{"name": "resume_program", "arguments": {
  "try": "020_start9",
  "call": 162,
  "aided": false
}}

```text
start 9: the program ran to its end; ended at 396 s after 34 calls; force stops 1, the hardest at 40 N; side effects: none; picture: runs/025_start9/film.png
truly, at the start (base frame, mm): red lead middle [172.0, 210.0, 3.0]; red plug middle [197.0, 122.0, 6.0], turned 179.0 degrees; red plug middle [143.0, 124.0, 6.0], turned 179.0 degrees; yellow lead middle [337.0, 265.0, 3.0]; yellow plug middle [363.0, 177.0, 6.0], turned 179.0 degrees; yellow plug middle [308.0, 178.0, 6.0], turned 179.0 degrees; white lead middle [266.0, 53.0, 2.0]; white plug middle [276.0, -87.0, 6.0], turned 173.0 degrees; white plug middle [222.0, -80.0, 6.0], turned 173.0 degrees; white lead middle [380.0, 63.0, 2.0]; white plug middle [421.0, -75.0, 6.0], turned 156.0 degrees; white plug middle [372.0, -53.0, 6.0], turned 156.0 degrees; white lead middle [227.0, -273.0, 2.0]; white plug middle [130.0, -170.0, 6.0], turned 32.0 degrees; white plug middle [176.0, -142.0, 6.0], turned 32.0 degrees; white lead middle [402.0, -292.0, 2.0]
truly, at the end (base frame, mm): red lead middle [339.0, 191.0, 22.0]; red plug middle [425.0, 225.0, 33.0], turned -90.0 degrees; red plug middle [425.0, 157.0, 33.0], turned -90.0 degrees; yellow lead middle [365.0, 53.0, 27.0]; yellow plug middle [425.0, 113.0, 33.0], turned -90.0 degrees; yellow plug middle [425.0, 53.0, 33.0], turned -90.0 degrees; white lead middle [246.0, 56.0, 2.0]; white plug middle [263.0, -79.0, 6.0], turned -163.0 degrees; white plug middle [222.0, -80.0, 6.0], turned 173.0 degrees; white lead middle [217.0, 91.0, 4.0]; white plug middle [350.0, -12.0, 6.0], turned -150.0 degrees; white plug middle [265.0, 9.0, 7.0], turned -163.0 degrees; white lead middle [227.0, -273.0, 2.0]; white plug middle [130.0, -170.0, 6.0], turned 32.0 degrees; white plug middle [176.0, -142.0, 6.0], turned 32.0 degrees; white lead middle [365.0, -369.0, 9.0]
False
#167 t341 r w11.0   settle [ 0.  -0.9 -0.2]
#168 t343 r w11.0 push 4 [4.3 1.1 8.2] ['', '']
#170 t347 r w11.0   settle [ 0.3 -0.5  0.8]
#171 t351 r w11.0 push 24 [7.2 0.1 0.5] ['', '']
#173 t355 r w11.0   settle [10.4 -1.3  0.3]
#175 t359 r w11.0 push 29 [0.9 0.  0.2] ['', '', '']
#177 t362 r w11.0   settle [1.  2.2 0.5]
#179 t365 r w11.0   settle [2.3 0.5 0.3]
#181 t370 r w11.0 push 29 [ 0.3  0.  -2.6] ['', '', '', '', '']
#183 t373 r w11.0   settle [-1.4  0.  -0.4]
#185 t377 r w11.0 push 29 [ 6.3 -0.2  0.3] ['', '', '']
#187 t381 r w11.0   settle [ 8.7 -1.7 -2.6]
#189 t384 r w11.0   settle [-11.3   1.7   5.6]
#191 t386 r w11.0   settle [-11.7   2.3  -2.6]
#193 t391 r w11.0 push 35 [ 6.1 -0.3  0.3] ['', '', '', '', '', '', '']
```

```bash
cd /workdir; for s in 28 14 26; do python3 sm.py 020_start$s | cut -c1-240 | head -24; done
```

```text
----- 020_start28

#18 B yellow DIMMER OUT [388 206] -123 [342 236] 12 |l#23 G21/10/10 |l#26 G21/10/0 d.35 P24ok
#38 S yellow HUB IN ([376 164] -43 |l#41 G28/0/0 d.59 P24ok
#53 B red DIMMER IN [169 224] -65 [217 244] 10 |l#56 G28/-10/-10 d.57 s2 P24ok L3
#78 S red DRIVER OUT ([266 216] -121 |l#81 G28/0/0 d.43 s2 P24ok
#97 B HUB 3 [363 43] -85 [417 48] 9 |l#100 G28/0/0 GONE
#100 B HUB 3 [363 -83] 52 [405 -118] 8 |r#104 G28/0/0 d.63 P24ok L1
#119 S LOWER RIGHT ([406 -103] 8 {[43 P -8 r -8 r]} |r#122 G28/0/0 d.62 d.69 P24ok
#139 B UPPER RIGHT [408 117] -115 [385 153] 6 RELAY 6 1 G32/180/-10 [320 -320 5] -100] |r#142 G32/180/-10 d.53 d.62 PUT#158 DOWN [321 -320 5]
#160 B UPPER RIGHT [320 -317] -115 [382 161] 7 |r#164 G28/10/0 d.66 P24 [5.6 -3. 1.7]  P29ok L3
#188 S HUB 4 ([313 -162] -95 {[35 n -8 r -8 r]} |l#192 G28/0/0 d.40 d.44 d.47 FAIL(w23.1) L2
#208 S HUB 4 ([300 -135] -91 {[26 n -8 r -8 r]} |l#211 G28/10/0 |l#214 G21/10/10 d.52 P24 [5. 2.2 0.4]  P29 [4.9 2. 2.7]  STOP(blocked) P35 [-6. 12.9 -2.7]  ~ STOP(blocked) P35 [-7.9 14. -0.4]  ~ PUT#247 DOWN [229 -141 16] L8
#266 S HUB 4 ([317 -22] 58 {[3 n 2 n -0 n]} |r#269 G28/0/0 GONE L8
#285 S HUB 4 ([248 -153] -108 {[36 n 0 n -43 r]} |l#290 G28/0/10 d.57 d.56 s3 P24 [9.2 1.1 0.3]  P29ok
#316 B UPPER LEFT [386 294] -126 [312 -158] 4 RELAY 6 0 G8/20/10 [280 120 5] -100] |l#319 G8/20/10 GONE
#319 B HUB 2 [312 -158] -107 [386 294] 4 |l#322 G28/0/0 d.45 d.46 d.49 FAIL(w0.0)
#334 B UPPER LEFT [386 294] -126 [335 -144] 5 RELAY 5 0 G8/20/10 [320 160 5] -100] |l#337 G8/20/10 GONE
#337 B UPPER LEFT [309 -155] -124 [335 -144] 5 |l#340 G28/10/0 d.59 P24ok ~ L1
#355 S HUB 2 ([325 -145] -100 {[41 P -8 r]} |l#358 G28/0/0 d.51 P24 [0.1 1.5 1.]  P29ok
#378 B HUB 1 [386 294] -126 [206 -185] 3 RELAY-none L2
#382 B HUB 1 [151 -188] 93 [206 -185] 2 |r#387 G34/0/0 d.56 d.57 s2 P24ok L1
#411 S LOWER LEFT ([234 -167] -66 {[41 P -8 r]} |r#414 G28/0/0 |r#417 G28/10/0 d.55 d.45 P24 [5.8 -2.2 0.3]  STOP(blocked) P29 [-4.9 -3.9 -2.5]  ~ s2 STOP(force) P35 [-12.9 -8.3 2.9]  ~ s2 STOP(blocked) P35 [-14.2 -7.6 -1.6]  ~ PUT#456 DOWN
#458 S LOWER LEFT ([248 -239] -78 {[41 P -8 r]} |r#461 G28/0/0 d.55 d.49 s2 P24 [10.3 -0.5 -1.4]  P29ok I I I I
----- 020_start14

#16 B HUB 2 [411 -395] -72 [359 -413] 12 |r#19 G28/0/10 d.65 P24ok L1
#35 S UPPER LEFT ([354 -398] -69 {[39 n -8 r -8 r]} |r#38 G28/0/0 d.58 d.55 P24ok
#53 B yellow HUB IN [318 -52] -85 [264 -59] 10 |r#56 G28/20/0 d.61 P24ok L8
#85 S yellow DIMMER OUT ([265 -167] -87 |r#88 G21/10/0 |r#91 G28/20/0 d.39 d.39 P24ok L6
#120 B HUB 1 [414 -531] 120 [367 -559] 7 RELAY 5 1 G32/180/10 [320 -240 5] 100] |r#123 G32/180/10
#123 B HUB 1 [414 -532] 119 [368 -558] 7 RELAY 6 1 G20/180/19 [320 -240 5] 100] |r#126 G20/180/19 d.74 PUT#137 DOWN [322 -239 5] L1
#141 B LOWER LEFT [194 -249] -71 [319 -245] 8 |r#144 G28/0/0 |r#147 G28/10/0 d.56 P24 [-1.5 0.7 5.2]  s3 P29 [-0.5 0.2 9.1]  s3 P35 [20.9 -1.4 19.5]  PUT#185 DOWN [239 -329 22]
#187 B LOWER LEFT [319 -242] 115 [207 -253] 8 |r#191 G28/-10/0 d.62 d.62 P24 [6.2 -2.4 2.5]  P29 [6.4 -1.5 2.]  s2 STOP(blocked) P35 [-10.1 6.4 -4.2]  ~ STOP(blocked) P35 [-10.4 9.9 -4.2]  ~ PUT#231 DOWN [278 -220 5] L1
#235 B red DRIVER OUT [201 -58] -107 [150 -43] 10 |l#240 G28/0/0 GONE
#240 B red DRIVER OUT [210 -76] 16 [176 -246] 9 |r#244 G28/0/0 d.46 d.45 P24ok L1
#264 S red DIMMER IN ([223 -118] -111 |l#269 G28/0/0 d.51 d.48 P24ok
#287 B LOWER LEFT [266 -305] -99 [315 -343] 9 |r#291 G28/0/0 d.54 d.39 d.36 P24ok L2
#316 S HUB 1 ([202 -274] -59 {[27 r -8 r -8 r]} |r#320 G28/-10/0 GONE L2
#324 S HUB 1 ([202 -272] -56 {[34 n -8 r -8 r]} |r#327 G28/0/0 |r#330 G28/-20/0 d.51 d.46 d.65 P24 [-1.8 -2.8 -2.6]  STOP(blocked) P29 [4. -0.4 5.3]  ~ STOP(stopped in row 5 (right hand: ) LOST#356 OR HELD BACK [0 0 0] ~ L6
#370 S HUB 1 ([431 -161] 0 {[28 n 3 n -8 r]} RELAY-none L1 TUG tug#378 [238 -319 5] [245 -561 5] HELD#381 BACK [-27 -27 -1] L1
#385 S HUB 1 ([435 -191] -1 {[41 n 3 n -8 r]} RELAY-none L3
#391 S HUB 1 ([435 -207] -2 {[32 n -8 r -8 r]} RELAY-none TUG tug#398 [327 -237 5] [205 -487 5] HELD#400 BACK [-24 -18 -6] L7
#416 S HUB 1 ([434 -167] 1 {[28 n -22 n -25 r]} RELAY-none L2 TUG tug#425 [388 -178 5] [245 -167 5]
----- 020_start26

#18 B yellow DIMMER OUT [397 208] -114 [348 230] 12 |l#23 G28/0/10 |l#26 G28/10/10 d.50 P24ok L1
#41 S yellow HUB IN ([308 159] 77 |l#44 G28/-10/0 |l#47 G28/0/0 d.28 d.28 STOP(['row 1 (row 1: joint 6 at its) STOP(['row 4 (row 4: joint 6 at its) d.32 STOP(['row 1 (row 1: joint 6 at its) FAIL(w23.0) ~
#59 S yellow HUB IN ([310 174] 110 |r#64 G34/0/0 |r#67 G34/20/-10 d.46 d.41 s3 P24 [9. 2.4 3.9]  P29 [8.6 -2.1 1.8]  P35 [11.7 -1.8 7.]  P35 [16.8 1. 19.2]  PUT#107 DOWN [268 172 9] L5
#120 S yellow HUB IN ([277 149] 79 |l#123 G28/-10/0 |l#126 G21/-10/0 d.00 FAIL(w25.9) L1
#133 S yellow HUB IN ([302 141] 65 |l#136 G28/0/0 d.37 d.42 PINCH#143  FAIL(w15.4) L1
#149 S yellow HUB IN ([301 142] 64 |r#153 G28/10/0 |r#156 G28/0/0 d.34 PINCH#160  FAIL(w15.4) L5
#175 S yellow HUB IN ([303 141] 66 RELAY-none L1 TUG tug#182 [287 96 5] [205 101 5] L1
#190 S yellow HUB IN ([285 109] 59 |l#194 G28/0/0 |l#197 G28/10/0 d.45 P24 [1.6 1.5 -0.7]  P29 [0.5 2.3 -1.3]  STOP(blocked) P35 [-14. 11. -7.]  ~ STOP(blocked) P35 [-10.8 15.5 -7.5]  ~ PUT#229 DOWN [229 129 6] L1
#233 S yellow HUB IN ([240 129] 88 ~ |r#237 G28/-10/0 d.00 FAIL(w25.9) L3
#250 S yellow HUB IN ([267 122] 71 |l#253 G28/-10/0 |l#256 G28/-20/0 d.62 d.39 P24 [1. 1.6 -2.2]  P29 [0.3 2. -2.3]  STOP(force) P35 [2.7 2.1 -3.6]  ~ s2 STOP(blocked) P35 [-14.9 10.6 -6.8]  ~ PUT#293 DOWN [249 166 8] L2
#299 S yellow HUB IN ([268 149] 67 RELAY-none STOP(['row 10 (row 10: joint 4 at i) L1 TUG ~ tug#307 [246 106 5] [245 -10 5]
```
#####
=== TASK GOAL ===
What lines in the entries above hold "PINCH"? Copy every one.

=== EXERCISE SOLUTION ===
#133 S yellow HUB IN ([302 141] 65 |l#136 G28/0/0 d.37 d.42 PINCH#143  FAIL(w15.4) L1
#149 S yellow HUB IN ([301 142] 64 |r#153 G28/10/0 |r#156 G28/0/0 d.34 PINCH#160  FAIL(w15.4) L5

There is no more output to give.